El humor negro de la mexicana Rosa Beltrán aflora en Efectos secundarios. La novela trata de una mujer que lee sin descanso entre la violencia de su país
La escritora mexicana Rosa Beltrán. /rosalbeltran.net./elpais.com |
Rosa Beltrán
(Ciudad de México, 1960) está llena de manías. La más frecuente
consiste en abrir un libro al azar aunque eso le impida seguir la trama.
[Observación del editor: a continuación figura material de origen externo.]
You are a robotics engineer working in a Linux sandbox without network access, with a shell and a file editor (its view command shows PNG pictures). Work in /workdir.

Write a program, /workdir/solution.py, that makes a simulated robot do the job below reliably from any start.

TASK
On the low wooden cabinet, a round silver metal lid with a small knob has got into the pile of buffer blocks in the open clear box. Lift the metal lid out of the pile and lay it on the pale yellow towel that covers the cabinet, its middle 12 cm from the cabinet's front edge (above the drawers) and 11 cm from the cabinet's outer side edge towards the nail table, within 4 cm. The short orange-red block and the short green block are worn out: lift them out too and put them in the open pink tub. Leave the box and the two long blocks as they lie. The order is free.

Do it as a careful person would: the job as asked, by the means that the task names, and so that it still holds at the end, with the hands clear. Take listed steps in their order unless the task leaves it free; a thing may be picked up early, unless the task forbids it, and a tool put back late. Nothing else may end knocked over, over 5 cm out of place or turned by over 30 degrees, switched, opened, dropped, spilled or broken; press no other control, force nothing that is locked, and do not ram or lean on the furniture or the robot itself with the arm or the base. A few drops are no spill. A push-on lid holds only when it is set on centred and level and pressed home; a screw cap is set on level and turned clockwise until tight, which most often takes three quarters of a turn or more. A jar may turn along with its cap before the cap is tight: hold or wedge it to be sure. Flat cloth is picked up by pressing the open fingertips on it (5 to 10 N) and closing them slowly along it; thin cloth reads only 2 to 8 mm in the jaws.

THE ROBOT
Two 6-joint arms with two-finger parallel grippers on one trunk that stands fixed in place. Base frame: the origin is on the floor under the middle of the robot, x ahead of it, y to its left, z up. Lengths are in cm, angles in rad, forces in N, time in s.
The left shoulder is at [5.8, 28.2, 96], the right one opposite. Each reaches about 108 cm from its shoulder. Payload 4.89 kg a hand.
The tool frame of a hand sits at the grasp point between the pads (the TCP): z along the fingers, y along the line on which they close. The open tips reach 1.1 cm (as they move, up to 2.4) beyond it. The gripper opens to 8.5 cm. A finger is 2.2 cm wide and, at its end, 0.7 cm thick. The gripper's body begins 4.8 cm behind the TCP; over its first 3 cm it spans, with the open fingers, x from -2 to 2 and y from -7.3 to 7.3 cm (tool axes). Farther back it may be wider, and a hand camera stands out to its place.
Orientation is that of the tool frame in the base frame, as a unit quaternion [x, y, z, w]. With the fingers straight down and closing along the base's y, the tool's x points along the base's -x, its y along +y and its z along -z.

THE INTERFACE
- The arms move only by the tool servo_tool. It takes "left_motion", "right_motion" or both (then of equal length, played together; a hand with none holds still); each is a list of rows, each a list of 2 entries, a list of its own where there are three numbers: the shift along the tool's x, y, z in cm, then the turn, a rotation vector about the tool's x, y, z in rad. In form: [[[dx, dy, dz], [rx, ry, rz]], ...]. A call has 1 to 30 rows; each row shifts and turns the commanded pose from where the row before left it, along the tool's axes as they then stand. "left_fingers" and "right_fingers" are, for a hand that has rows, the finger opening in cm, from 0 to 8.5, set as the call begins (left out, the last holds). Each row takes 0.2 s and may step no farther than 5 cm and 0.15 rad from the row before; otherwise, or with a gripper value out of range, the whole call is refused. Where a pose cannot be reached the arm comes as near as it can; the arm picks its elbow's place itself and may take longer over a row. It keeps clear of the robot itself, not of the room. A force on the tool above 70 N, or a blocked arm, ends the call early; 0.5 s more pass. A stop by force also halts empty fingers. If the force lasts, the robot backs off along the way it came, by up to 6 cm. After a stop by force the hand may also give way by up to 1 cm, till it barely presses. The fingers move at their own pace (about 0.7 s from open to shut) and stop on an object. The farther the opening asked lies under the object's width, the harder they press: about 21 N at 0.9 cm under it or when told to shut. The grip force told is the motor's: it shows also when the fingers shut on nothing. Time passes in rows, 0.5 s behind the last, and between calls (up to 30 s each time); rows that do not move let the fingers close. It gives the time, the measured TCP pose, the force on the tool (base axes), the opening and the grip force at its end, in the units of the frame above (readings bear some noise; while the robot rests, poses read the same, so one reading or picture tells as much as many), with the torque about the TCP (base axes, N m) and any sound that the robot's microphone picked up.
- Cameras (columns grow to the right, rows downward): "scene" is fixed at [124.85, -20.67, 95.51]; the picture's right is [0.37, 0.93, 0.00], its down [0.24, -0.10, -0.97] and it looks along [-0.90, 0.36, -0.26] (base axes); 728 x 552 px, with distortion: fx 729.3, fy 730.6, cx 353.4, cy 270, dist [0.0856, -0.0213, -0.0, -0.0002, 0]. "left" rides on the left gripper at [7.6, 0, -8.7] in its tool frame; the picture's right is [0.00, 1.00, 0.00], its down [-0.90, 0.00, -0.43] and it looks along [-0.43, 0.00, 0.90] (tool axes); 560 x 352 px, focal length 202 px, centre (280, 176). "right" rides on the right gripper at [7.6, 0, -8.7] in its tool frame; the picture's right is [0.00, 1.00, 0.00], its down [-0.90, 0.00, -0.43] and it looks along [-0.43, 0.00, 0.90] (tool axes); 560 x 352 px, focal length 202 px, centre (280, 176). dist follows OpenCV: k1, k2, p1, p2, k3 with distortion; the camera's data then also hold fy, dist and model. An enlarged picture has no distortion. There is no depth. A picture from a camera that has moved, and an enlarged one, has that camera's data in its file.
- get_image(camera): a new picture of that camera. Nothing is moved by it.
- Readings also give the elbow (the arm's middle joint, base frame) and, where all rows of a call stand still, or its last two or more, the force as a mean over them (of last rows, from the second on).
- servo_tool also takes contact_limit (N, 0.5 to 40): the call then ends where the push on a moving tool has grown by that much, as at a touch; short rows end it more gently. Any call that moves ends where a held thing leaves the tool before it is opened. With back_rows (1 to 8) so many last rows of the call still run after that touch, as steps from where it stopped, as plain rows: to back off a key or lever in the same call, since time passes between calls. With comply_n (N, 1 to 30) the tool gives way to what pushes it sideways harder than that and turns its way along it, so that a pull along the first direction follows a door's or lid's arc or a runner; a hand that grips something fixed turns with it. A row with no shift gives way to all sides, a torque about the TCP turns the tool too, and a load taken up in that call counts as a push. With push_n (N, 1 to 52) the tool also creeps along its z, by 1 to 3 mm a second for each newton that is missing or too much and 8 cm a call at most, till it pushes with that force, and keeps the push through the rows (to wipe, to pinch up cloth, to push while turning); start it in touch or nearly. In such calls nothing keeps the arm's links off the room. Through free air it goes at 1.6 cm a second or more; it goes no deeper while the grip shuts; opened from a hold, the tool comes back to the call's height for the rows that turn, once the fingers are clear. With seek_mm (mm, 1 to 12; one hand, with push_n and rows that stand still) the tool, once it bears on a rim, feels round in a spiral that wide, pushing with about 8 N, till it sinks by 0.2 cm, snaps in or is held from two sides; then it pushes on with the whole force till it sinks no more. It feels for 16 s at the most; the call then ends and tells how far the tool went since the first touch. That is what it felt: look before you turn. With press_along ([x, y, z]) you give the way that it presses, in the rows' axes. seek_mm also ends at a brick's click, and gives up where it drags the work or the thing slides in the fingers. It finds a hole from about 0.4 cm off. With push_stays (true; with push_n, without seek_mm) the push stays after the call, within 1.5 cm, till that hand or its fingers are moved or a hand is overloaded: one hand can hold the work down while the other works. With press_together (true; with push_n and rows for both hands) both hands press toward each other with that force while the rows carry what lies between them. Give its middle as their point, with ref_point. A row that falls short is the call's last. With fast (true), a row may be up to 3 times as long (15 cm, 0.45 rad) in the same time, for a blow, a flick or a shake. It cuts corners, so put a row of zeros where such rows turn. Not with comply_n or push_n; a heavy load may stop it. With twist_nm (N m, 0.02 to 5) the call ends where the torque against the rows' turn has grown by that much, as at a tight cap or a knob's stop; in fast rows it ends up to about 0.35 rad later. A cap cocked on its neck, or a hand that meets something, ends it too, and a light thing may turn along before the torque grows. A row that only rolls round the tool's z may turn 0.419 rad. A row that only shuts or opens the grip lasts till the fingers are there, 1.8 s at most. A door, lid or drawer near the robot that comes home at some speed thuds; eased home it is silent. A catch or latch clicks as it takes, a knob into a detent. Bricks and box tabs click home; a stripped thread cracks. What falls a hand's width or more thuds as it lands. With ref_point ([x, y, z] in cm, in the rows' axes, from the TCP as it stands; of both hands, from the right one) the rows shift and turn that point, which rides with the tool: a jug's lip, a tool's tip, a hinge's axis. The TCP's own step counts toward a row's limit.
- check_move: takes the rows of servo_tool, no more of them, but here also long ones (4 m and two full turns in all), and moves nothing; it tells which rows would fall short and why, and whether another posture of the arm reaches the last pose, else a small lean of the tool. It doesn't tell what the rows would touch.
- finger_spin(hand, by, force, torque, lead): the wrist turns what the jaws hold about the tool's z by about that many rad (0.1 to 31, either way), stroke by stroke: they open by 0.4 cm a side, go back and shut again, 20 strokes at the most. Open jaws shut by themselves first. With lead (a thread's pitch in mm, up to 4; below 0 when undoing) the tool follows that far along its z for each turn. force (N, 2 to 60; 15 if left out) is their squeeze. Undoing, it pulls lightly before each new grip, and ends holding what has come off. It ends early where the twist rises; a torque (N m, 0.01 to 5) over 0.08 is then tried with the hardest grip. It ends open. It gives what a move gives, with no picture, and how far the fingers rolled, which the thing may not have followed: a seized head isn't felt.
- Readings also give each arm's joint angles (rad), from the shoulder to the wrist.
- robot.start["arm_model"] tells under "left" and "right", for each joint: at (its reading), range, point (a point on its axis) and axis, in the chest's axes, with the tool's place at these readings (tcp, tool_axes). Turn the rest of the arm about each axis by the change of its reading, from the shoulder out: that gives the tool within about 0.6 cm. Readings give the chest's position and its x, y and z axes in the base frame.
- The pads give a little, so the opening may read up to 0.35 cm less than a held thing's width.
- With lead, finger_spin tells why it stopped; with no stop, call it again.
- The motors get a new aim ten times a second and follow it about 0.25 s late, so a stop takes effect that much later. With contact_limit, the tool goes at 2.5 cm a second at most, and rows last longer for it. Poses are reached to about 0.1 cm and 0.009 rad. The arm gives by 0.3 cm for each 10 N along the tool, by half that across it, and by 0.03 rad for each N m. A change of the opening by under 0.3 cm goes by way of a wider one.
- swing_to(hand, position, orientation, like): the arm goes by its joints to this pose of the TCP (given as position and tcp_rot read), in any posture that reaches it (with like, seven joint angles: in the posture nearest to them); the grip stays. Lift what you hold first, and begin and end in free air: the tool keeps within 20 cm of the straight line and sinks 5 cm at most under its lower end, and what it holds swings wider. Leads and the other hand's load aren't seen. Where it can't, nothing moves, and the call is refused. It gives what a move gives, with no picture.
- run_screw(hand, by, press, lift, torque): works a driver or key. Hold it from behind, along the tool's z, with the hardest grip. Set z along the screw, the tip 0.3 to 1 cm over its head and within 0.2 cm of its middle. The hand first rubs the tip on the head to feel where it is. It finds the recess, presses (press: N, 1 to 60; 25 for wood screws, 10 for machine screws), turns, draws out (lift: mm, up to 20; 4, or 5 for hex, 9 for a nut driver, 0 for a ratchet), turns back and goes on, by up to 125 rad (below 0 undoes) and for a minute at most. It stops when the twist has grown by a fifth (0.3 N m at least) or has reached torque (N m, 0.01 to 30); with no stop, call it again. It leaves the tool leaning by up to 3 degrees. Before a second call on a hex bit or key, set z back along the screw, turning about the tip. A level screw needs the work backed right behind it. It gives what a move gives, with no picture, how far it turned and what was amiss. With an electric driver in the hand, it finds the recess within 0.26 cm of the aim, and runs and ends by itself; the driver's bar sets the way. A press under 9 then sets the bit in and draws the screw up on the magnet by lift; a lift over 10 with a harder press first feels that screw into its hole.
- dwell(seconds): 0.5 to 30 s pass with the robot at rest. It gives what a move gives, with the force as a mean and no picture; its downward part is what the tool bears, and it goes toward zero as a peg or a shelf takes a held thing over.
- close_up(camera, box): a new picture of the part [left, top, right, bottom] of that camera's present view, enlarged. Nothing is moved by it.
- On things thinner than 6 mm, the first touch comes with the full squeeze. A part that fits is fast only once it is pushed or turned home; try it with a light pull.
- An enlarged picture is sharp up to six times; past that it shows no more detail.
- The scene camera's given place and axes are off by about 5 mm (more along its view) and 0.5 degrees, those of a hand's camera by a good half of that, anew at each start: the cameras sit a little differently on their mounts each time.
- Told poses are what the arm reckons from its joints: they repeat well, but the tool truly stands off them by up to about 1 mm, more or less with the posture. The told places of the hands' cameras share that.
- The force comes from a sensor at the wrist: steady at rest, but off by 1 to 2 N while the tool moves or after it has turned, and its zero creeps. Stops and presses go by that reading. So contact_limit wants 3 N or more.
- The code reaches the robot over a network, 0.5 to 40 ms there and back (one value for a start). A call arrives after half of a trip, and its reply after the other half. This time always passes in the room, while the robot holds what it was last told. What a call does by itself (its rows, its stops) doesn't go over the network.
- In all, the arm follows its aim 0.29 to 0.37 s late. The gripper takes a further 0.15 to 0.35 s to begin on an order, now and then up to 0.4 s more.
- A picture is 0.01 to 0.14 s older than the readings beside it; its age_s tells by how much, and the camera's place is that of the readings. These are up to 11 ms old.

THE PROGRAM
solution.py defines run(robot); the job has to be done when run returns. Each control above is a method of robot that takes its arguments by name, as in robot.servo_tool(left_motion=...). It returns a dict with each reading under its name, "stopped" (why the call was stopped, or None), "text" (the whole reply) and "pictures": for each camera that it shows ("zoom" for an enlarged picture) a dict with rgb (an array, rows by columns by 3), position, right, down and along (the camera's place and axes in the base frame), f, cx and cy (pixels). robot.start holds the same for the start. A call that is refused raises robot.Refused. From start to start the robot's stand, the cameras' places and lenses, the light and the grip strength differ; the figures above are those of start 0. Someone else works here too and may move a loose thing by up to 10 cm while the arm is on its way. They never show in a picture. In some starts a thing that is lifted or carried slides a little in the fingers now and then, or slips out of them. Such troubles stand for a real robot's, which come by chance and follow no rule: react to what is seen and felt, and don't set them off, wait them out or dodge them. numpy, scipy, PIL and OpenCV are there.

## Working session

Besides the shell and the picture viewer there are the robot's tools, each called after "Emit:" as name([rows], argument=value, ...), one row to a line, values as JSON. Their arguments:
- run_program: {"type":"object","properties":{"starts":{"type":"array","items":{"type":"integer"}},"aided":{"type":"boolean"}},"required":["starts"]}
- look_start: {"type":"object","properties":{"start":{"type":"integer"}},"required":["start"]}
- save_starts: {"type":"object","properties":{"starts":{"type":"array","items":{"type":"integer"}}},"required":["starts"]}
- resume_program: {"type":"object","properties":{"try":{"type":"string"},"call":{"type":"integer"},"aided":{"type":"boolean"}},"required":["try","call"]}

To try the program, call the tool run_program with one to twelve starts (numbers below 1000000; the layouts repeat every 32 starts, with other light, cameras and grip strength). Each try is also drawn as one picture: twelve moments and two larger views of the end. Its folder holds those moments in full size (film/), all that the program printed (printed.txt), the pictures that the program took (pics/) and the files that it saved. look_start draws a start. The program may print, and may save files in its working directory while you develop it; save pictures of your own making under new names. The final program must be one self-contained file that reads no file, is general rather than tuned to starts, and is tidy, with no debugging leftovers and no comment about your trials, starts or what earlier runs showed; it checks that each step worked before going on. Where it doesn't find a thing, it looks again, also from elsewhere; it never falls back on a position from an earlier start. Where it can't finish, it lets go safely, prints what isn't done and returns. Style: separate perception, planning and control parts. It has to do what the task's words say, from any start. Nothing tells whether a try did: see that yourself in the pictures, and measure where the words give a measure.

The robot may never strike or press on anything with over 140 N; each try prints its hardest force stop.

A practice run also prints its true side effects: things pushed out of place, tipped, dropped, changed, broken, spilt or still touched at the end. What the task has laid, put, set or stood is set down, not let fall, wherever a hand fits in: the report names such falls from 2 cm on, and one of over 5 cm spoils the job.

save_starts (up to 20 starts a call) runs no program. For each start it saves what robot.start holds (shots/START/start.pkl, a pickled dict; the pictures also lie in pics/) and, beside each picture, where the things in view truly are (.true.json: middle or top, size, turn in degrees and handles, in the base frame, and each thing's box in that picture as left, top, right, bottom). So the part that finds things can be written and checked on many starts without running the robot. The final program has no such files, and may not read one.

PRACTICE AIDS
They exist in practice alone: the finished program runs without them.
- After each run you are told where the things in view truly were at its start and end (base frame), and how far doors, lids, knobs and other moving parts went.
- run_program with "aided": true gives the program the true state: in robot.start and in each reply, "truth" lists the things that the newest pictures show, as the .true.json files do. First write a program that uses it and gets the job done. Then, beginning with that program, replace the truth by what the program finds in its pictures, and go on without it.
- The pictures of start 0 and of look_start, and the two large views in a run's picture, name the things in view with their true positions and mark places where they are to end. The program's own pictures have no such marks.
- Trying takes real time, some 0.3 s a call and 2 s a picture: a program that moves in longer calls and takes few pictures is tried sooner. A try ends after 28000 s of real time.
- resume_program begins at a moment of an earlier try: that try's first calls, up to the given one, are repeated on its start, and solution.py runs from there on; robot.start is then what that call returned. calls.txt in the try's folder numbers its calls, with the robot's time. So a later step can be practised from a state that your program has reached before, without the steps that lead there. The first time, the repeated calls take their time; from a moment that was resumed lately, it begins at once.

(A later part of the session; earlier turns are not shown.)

"El libro se resiste a revelar su significado, como ocurre en los
textos sagrados y se vuelve en cambio un acicate que me ayuda a
transitar por otros mundos. Leído así, obligo al libro a decir
algo que no diría siguiendo el orden en que fue escrito. Nunca he creído
traicionar a un autor al hacer esto. Más allá de nosotros, el libro
tiene su propio espíritu y Borges nos recuerda que aun en la Biblia se
dice que el espíritu sopla donde quiere".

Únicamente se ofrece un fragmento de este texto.